L'ONG Oxfam dénonce, dans un rapport, l'inéquitable répartition des bénéfices entre actionnaires, investisseurs, salariés et État pour les entreprises du CAC 40. Une inégalité qui tend à s'accroître.

Le chiffre d'affaires du CAC 40 représente la moitié du PIB de la France
Le chiffre d'affaires du CAC 40 représente la moitié du PIB de la France © AFP / ERIC PIERMONT

Les richesses n'ont jamais été aussi mal partagées. C'est le constat de l'ONG Oxfam qui publie ce lundi une étude inédite sur la redistribution des bénéfices des entreprises du CAC 40 depuis 2009. 

Le document souligne que sur les dix dernières années, plus de deux tiers des bénéfices des entreprises du CAC 40 ont été reversés aux actionnaires, soit deux fois plus que dans les années 2000.

Les dividendes représentent depuis 2009 une part bien plus importante des bénéfices que la capacité à réinvestir et les reversements aux salariés.
Les dividendes représentent depuis 2009 une part bien plus importante des bénéfices que la capacité à réinvestir et les reversements aux salariés. / Capture d'écran - Oxfam

Le CAC 40, c'est 1 300 milliards d'euros de chiffre d'affaires, soit la moitié du PIB de la France, et un bénéfice record de 93 milliards d'euros en 2017. L'Oxfam souligne que ces entreprises ont totalement effacé les effets de la crise de leurs bilans, avec des bénéfices en hausse de plus de 60 % depuis 2009, mais... redistribués à 67,4 % aux actionnaires, contre 5,3 % aux salariés seulement.

15 fois plus pour les actionnaires que pour les salariés

En 2016, les entreprises du CAC 40 ont ainsi reversé près de 15 fois plus de bénéfices à leurs actionnaires (sous forme de dividendes) qu'à leurs salariés (sous forme d'intéressement et participation).

Un écart qui a tendance à s'accroître aussi par deux autres facteurs : l'inégale rémunération des salariés en fonction de leurs responsabilités et la pratique de l'optimisation fiscale.
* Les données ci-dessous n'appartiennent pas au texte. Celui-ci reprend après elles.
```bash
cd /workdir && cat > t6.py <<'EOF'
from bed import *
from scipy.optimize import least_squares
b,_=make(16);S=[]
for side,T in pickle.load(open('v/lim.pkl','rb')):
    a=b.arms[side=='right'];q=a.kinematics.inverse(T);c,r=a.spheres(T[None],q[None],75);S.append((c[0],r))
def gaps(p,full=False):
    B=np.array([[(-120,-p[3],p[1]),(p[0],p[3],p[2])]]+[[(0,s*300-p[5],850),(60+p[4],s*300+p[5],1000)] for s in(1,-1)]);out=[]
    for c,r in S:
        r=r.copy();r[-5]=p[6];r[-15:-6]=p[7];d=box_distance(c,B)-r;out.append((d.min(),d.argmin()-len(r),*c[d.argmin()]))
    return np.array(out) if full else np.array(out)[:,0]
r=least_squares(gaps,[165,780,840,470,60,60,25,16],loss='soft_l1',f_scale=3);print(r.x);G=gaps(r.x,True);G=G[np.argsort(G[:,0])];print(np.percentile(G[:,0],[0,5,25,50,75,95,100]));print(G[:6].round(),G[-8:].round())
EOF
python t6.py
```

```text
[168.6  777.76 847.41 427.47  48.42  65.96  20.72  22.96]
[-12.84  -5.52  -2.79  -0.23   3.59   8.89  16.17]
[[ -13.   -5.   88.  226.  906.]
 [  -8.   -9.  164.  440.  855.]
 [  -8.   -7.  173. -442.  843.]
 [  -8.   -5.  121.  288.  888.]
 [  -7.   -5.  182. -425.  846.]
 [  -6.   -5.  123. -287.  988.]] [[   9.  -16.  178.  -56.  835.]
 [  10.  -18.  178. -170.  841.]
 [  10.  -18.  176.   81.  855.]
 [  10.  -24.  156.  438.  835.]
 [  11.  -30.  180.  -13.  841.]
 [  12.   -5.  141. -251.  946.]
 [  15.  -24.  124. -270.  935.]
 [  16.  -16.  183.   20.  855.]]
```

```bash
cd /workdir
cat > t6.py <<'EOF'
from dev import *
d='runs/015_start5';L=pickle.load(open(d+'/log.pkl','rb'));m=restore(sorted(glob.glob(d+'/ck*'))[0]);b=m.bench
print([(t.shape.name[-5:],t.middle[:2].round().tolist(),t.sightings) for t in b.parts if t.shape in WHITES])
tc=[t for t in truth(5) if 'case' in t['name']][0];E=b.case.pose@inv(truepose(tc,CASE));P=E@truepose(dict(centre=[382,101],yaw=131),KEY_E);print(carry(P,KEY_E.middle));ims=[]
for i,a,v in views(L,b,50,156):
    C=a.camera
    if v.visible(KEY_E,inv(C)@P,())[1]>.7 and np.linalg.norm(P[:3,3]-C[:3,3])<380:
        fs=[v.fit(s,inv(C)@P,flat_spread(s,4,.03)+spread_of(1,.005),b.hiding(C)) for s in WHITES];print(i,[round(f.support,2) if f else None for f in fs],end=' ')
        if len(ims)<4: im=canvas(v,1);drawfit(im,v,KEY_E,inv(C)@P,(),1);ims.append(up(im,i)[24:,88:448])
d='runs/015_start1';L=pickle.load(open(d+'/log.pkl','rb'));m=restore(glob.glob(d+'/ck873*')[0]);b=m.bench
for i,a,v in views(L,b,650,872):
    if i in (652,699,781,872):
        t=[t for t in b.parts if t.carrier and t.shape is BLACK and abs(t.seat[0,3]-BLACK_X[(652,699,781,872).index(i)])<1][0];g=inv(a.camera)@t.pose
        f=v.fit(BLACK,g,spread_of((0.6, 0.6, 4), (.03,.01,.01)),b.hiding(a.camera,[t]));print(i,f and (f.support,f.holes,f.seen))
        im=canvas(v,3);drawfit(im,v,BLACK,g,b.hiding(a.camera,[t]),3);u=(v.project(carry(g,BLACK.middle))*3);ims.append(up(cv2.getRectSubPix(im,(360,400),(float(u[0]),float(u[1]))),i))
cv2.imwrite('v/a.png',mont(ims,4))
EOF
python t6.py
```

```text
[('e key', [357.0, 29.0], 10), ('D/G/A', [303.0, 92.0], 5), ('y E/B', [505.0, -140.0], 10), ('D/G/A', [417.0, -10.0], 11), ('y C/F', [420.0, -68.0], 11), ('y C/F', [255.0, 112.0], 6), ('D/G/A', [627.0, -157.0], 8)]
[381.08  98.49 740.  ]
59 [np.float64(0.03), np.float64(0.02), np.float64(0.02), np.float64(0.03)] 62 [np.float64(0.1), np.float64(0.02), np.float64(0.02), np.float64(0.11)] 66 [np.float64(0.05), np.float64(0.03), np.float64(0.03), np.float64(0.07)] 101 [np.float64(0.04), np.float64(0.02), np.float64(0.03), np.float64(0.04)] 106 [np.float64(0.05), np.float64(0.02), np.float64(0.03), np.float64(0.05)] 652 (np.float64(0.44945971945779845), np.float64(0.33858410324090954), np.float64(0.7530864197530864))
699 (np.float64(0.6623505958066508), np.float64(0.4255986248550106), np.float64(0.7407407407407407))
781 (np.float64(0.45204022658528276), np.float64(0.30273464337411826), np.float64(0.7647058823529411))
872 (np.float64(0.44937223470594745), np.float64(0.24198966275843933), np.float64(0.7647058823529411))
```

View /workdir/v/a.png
En mettant en œuvre des "stratégies d'évitement de l'impôt" conclue l'Oxfam, les entreprises maximisent leurs bénéfices "au mépris du manque à gagner considérable pour le budget de l'Etat et le financement de nos services publics".

L'ONG appelle ainsi les grandes entreprises françaises à prendre leurs responsabilités et l'État à agir contre la fraude fiscale. "Avec la loi PACTE (Plan d'action pour la croissance et la transformation des entreprises), écrit l'Oxfam, le gouvernement a l'occasion dans les prochaines semaines de s'attaquer à ces deux fléaux au cœur de la spirale des inégalités".

L'Oxfam appelle aussi à encadrer la rémunération des actionnaires et à mieux associer les salariés aux bénéfices.